Media expert shares advice on social networking

Kharissa Forte

Annie Greenberg
Photo Courtesy of Annie Greenberg

Annie Greenberg, web producer for Channel 41 Action News, spoke to UMKC students on Oct. 25 about utilizing social media networks, such as Facebook and Twitter, for both journalism and career development.

“Social media is half marketing and half journalism,” Greenberg said.

At 24 years old, Greenberg has an impressive résumé. One week after graduating from high school in south Florida, Greenberg took an internship at the Navajo Times, which later turned into a full-time job.

After the internship, she worked at the South Florida Sun-Sentinel before deciding to attend the University of Missouri- Columbia, where she received a bachelor’s degree.

In college, Greenberg added The Associated Press – Miami, the Columbia Business Times, and The Kansas City Star to her list of experiences.

“I turned that business reporting internship at The Star into a new social media coordinator position,” she said. “I ran social media for both The Star and Ink Magazine for seven months, before accepting the web producer position at 41 Action News.”

Greenberg later discussed how students could use social networks to create an appealing online persona, which could attract internship opportunities and career recruiters from many businesses.

Q&A with Annie Greenberg

Q:How true is it that employers check out potential employees’ Facebook pages, blogs and other social media sites?

It’s commonplace for both employers and universities to check out applicants’ pages on social media as part of the hiring and/or admissions process. You can’t be too cautious. There are ways around privacy settings.

Q:What is your advice concerning the balance of being both professionally attractive while still allowing your personality to shine through on Facebook?

Social media is about being social. You don’t want to sound too canned or rigid — people can see right through that. Being professional and personable isn’t mutually exclusive.

Remember, you don’t need to drop f-bombs to show personality. It’s great to share your thoughts on the hot topics of the moment – and Twitter was made for brevity and wit – but be sure to consider your audience.

If you’re a journalist and want to market yourself to potential employers, you’ll want to adhere to ethics and objectivity.

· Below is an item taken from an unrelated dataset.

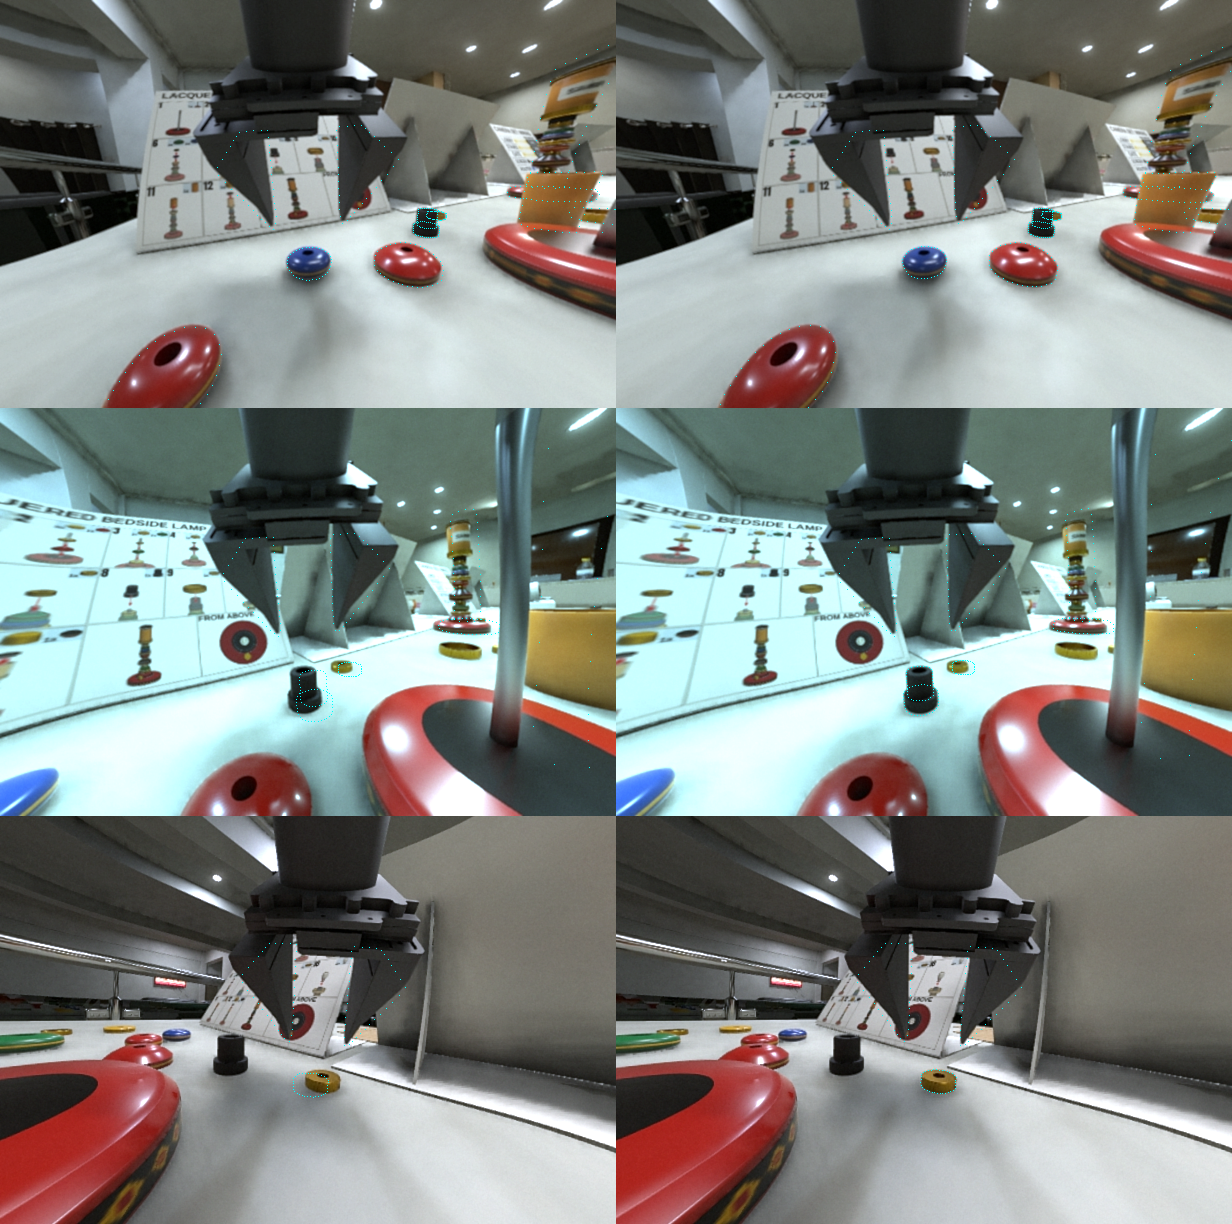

If you want to be a teacher, you probably want to keep rants about children to a minimum.

Q:How can students utilize their social networks to be their own PR people and one-person marketing teams?

In this tough job market, it’s important to find out what niche you fill doing something no one else can, and play to that unique strength.

Once you figure out what will set you apart from the other applicants out there, promote that quality everywhere from your résumé to your cover letter to social networks and in any interviews you have.

Q:As students, what are the best ways for us to market ourselves online?

I would suggest setting up Facebook, Twitter and Linkedin accounts. Be sure to strategically share [topics] that correlate with your specific interests. Depending on your career goals, Google+ and Instagram can help, too.

Q:Are there any social networks that you think aren’t relevant for personal marketing

Every social medium is unique. I would discourage people from creating profiles on every social media platform just for the sake of having one.

It’s better to rock one or two that make sense for you than to try to do everything.

Be smart about it. Posting a couple public updates about your interests on Facebook each week will do more for you than clumsily trying to juggle all the platforms out there. I think it’s more beneficial to be proficient at a few things than appear inept at several.

Q:What’s the take-home message for students and social networking?

There are a lot of people positioning themselves as social media experts out there, and a ton of literature about the right way to do things. The best advice I have for you is don’t over-think it.

Social media should be fun, not work. Everyone makes mistakes and gaffes now and again; it happens. If you mess up, own it. Have a conversation about it with friends, users and followers before you delete something. Social networking should be about having a two-way conversation and learning new things along the way.